The neighboring Fitzsimmons Innovation Community — a former Air Force base-turned-biotech center expected to finish its build-out at the end of 2022 — and the University of Colorado Anschutz Medical Campus together represent one of the largest combined bioscience developments in the nation, home to over 80 startups with 125 acres of space still open to future development.
Employment has grown 80% since 2001, and a recent Cushman & Wakefield report pointed to further growth opportunities in Boulder and the Novartis campus in Longmont. Like many emerging life sciences markets, the need for increased VC investment has been cited as a barrier to more growth.
While lab space and innovation centers tend to get the bulk of press attention when it comes to life sciences real estate, the nation is struggling with a shortage of biomanufacturing spaces. And few states offer as much potential, and existing infrastructure, for expansion as Indiana.

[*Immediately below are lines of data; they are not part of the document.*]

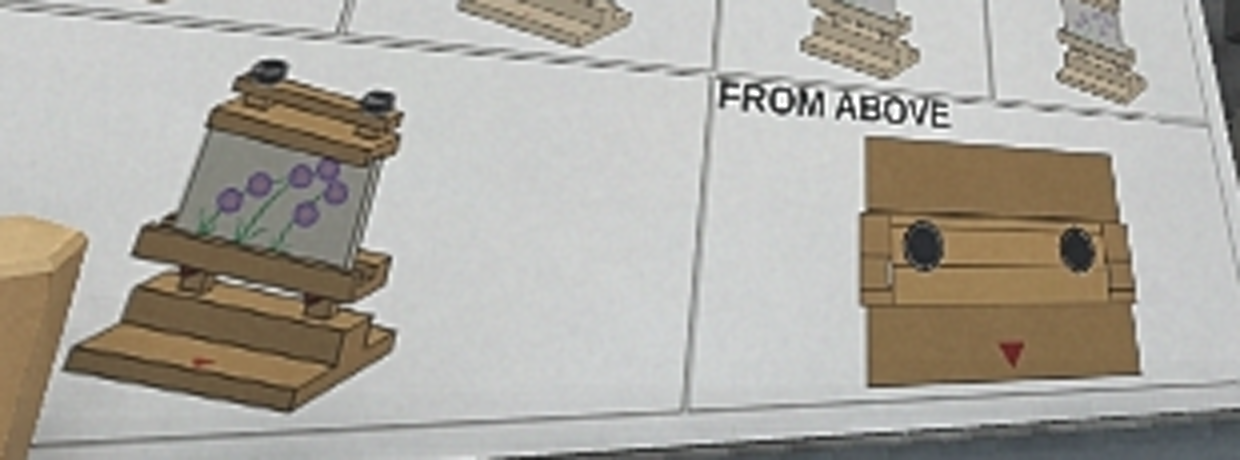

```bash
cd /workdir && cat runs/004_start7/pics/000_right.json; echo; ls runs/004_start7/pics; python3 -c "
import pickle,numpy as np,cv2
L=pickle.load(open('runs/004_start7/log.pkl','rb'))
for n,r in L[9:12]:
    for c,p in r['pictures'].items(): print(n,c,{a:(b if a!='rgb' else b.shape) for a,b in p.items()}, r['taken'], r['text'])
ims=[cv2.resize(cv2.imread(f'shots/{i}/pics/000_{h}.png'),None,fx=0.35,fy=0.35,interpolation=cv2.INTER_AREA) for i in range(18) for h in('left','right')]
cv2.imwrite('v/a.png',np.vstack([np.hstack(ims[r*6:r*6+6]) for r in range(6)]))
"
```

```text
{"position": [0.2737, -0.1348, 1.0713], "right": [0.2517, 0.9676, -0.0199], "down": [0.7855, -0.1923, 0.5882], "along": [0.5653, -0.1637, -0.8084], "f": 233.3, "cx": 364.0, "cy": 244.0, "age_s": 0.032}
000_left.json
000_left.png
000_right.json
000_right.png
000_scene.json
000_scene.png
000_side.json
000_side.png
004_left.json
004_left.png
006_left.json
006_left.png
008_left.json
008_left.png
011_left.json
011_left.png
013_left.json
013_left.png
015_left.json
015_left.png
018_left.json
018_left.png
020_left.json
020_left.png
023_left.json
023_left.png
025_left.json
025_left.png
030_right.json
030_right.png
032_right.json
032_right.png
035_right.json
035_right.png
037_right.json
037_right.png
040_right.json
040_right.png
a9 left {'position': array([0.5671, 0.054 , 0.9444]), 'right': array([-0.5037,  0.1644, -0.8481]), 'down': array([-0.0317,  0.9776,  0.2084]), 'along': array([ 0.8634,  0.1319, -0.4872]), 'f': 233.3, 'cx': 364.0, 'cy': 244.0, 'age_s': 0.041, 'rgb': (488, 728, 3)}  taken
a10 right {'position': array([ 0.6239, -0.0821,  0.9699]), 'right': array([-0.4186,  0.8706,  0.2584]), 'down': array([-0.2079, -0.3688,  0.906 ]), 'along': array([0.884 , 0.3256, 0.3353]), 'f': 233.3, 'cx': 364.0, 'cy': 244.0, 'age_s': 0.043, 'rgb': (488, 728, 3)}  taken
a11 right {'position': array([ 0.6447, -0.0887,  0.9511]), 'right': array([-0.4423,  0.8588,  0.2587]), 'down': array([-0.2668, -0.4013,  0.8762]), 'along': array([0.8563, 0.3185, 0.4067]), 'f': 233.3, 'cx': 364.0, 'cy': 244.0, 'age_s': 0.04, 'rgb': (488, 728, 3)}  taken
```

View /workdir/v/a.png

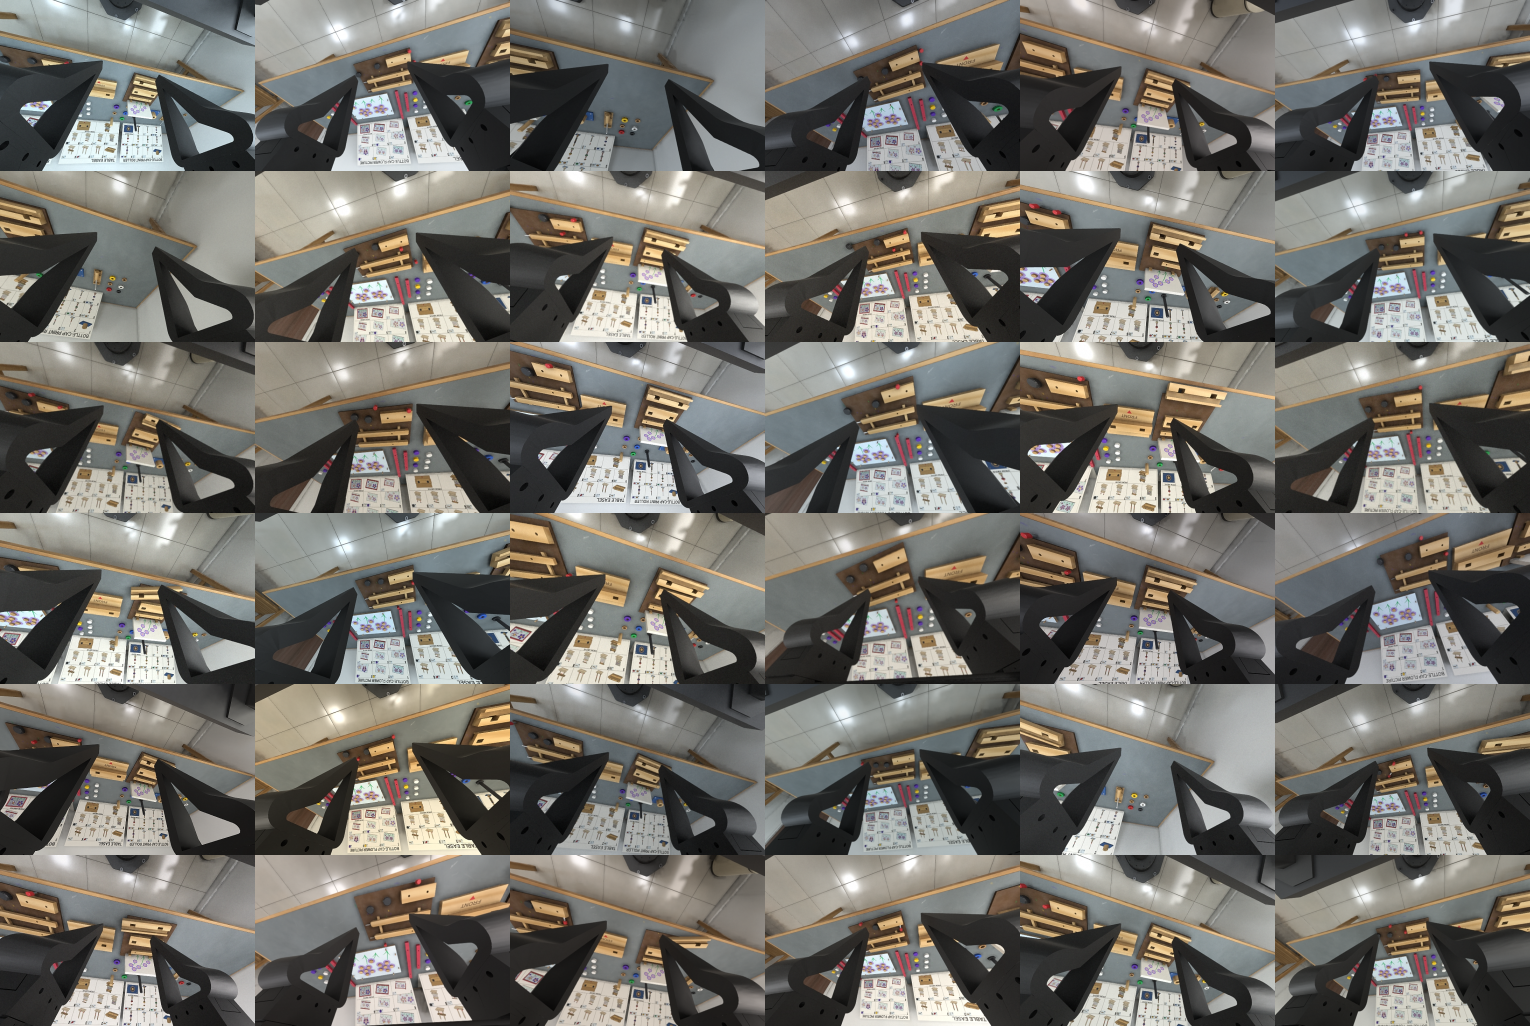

Indiana as a whole has a remarkably diverse biotech industry, including leading firms such as Eli Lilly & Co., Anthem and Roche Diagnostics, as well as an expanding biomanufacturing sector bolstered by extensive local investment in talent. In the town of Fishers, in northwest Indianapolis, roughly $1B in new investment was announced in the last year, including announcements of new facilities from List Biotherapeutics Stevanato and INCOG Biopharma Services. Last year also saw extensive investment in cell and gene therapy manufacturing sites.